Making Cover Crop Mixtures Flourish to Help Your Farm Thrive

Authors: Sheryl Hosler, Madeline Luthard, Brosi Bradley, Jason Kaye

Managing Diverse Cover Crop Mixtures for Nitrogen Retention

What is the issue?

Cover crops are a common agricultural practice used to manage off-season nitrogen losses. As they grow, cover crops take up nitrogen to satisfy their growth requirements, and thus prevent it from leaching through the soil and into streams or groundwater. Different cover crop species vary in their ability to mitigate off-season nitrogen losses depending on factors like how much cover crops grow (biomass) and the relative amount of nitrogen they store in their tissues (carbon-to-nitrogen ratio; Figure 1). This research aimed to characterize how well different cover crops, and also different mixtures of cover crop species, are able to reduce potential nitrogen leaching. While previous research has shown that winter-hardy grasses are highly effective at retaining nitrogen in agricultural soil, we sought to identify multi-species mixtures that might be as effective as these grasses, while providing additional benefits.

Figure 1. Expected leaching patterns based on cover crop stand characteristics.

What did we find and why does it matter? 

All cover crops remove nitrogen from soil that would otherwise be vulnerable to leaching. When there is no cover crop present (bare fallow control), we see high levels of nitrogen throughout the soil profile (Figure 2 - top). Because there are no plants growing, nitrogen is vulnerable to leaching beyond the plant rooting zone. When there is a cover crop in place, we see significant reductions in potential nitrogen leaching compared to the fallow plots (Figure 2 - bottom). This is especially true for cover crops in the grass and brassica (mustard) families, as well as diverse mixtures of cover crop species that contain species of two or more plant families.

Legumes and diverse cover crop mixtures add nitrogen to surface soil, but still reduce leaching below the plant rooting zone. Cover crop species in the legume family have high nitrogen levels in their tissues, yet they still significantly reduce potential nitrogen leaching compared to the fallow control (Figure 2 - top). Mixtures of cover crops with species from different plant families are also highly effective at reducing potential nitrogen leaching compared to the fallow control. When mixtures include species from the legume family, the legumes in the mix supply some nitrogen to the surface soil that can be used by the subsequent cash crop, while the non-legumes in the mix help to reduce nitrogen deeper in the soil profile and minimize potential nitrogen leaching (Figure 2 - bottom). As expected, high biomass, a high ratio of carbon relative to nitrogen, and more species in a mixture are qualities of cover crop stands that are associated with the best nitrogen retention.
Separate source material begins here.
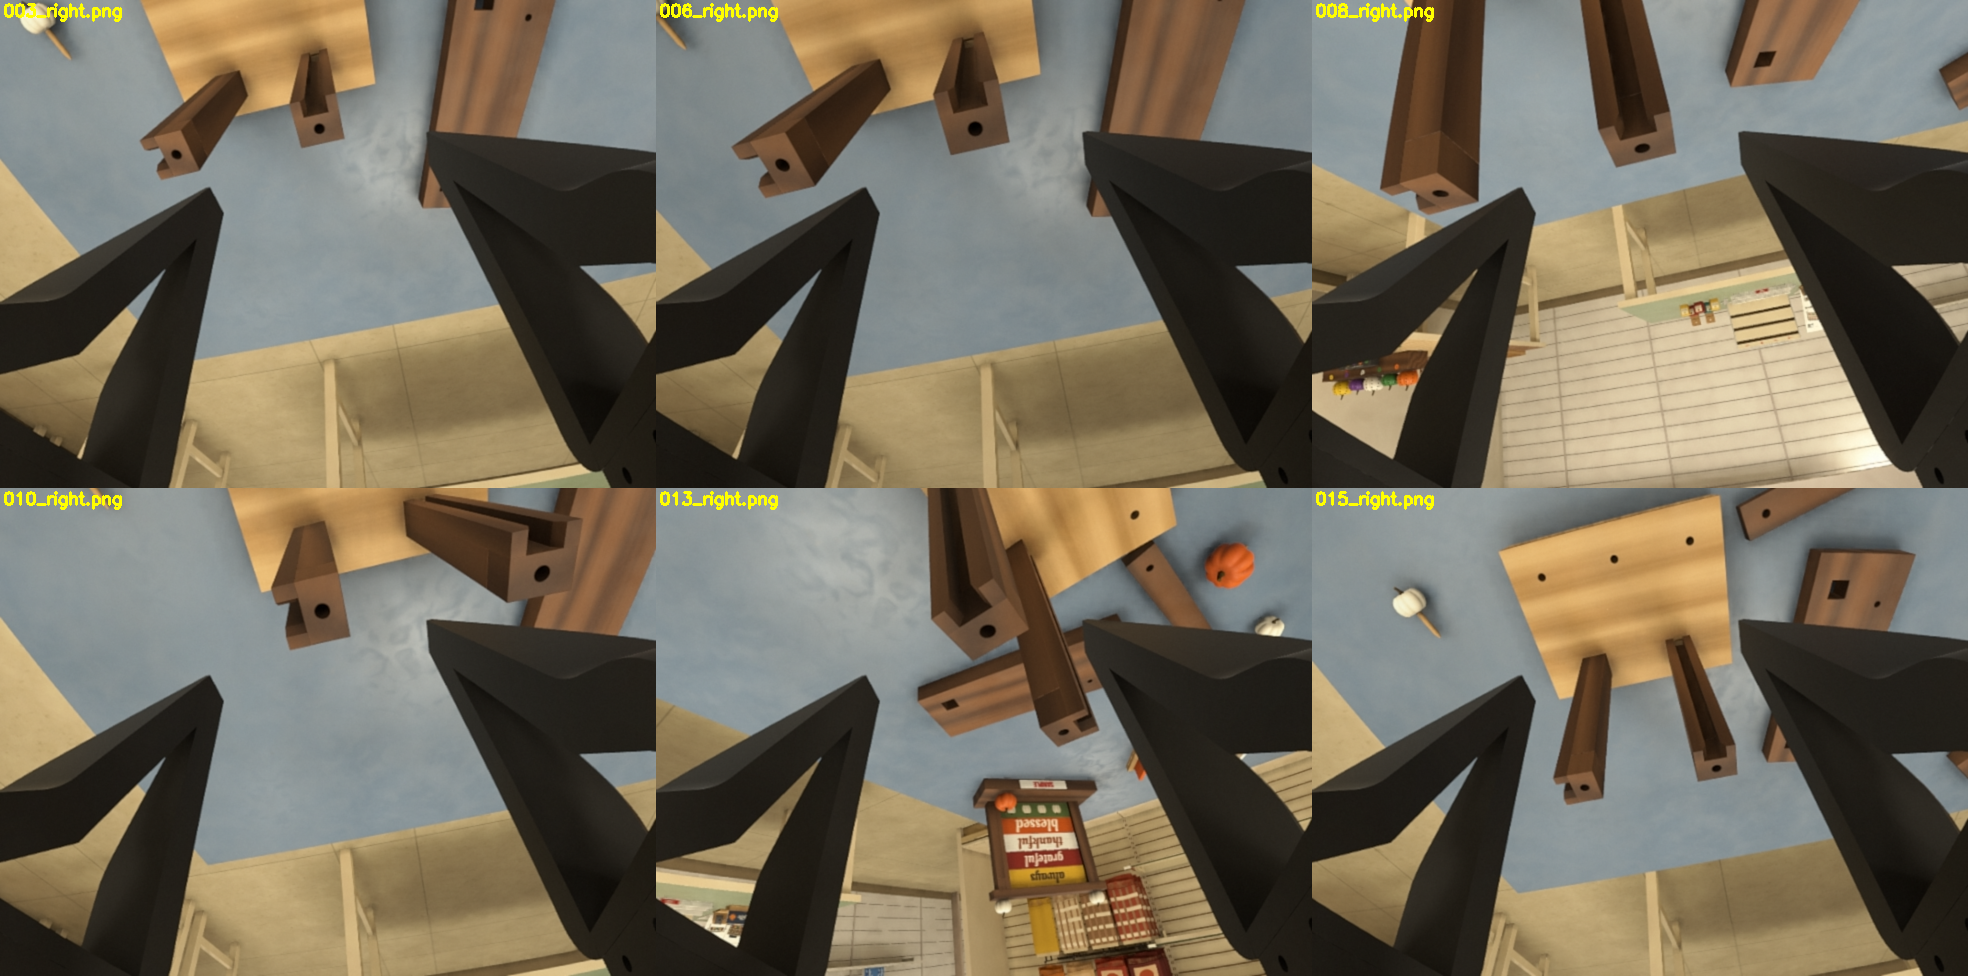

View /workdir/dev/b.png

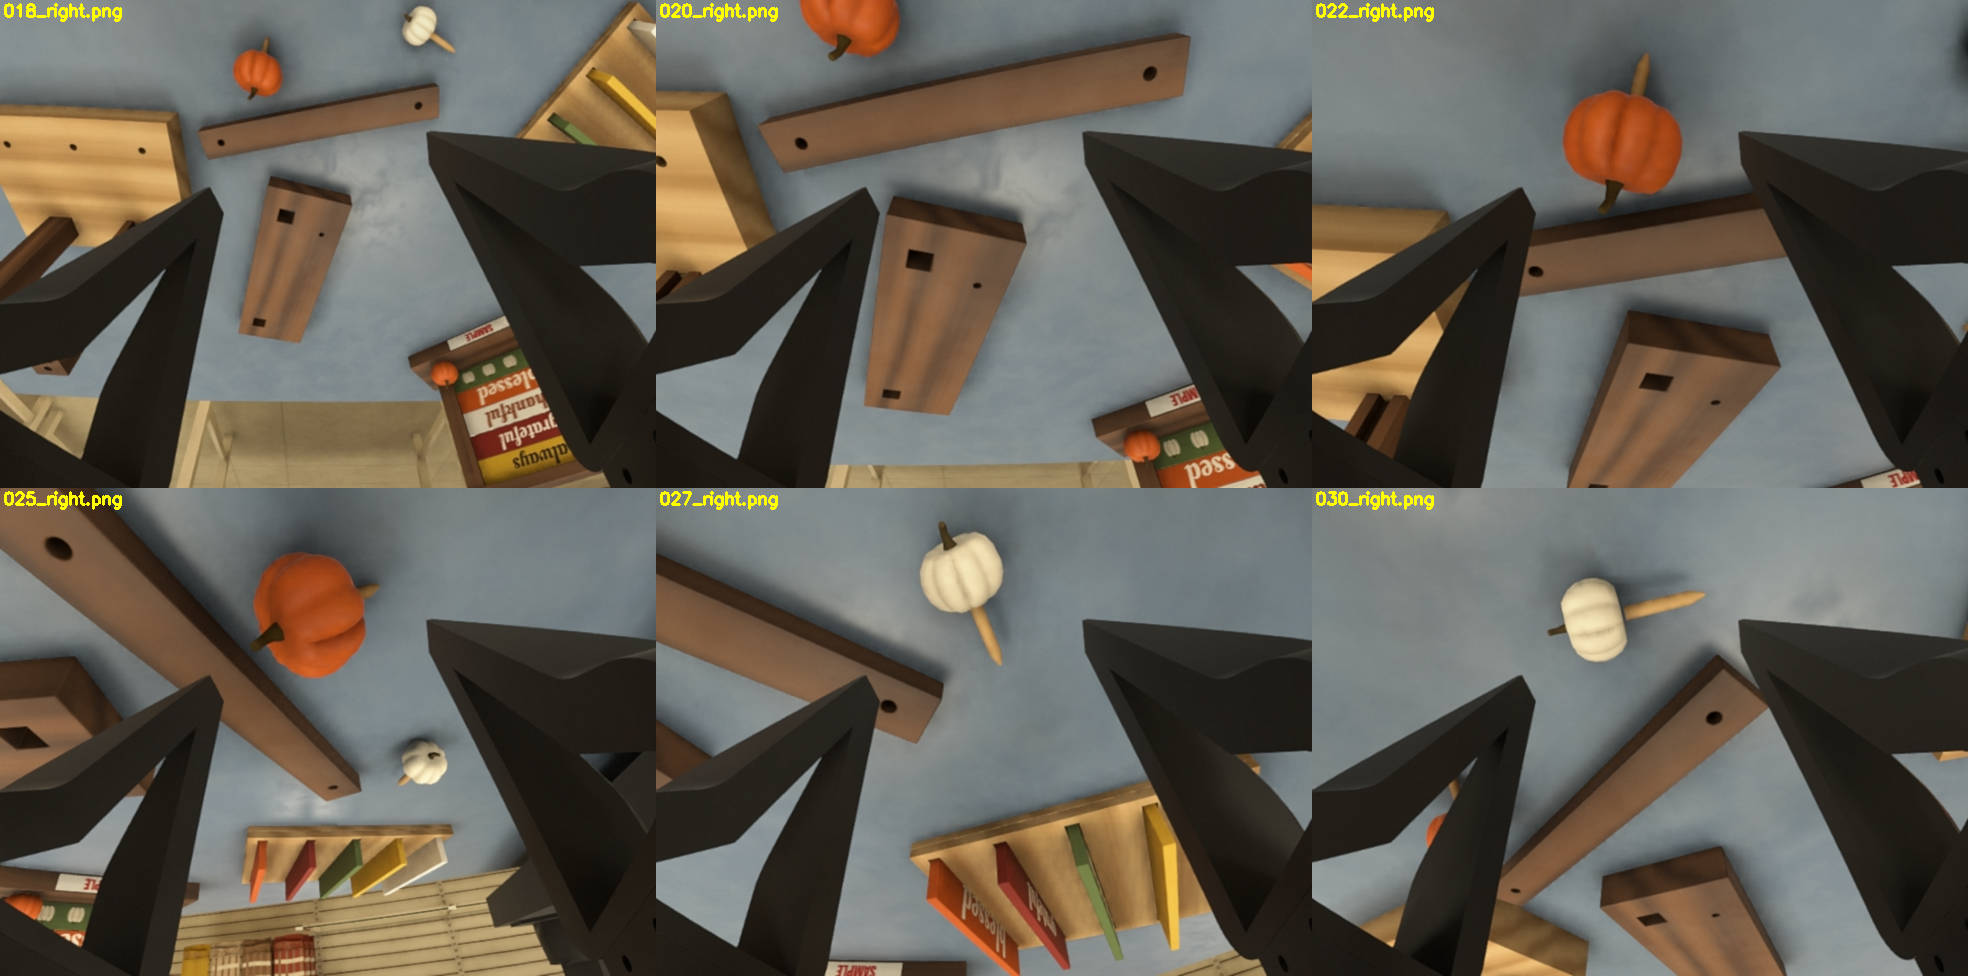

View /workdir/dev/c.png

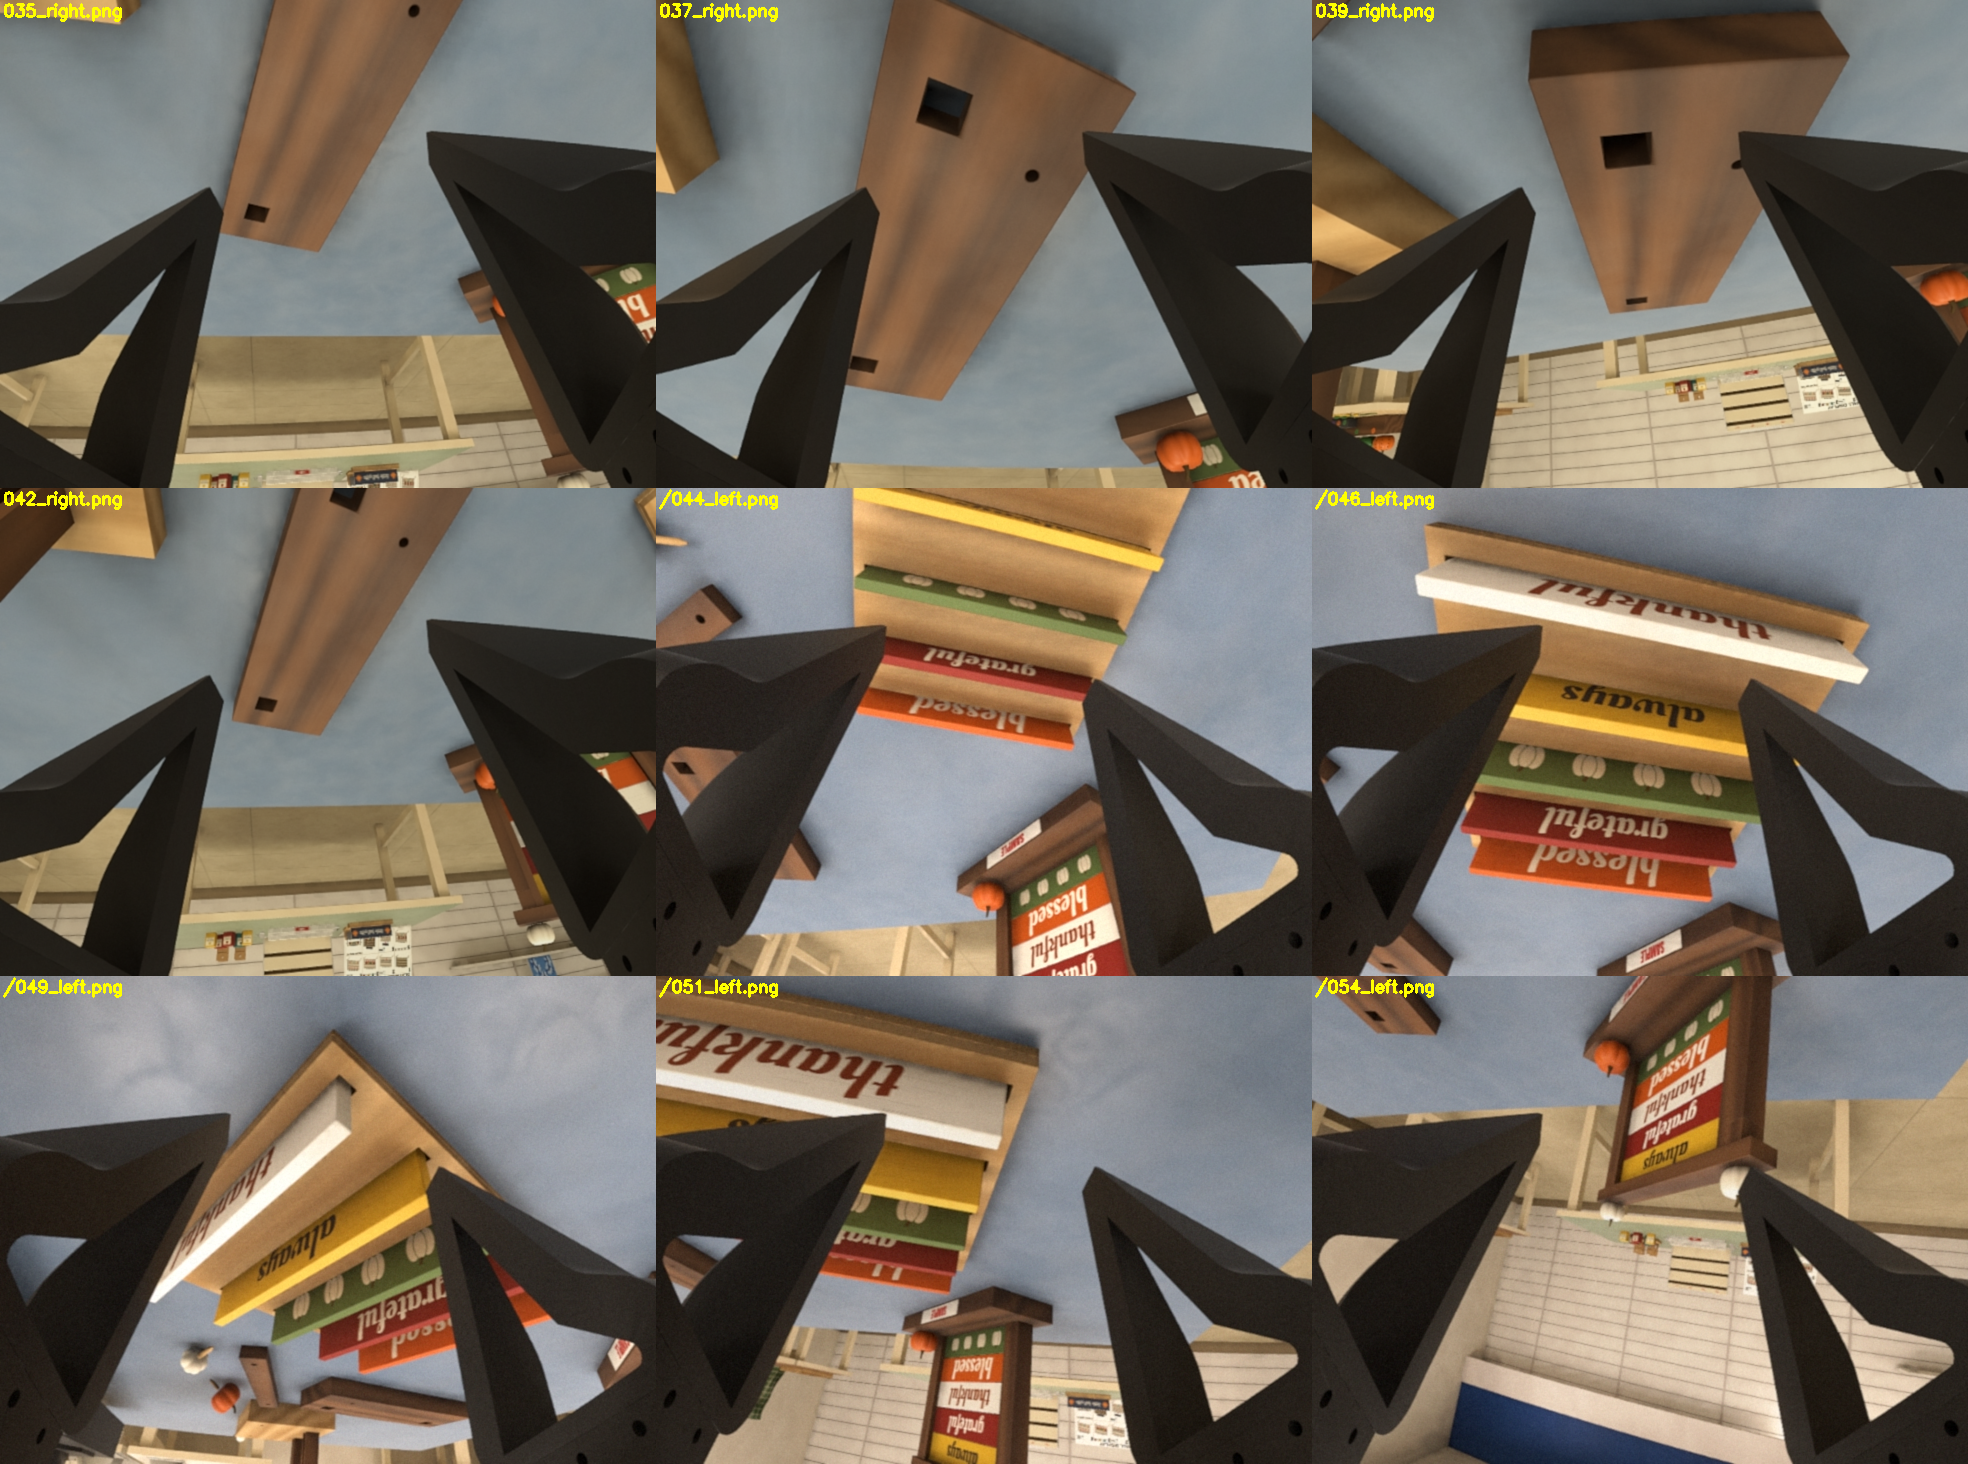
Figure 2. Depth profile of total inorganic nitrogen for the most effective monocultures (winter-hardy [WH] grass and brassica) and polyculture (4-species mix), compared to legumes (winter-hardy [WH] and winter-killed [WK]) and fallow (top). Nitrate (NO₃^-) trapped on resin bags, showing cumulative leaching potential from August to May (bottom). Graphs present model-predicted values, where a statistical model was used to estimate average inorganic nitrogen (top) and resin nitrate (bottom) based on data from 10 years of data collection.

What did we do?

For 10 years, different cover crop species and mixtures were planted at Penn State’s Russel E. Larson Agricultural Research Center in Centre County, Pennsylvania. Potential soil nitrogen leaching was measured under the growing cover crops and under bare fallow plots, which serve as a no cover crop control treatment. We captured potential nitrogen leaching using:

1. Deep soil core samples to 30 inches (Fig. 2 - top, collected at the end of the cover crop season in May and analyzed for total inorganic nitrogen: nitrate (NO₃^-) plus ammonium (NH₄⁺).
2. Resin bead bags (Fig. 2 - bottom) buried 10 inches below the surface in August when cover crops were planted, then removed in May before the cover crops were plowed. Resin bead bags trap nitrate (NO₃^-), a form of N that is very mobile and likely to leach through the soil profile.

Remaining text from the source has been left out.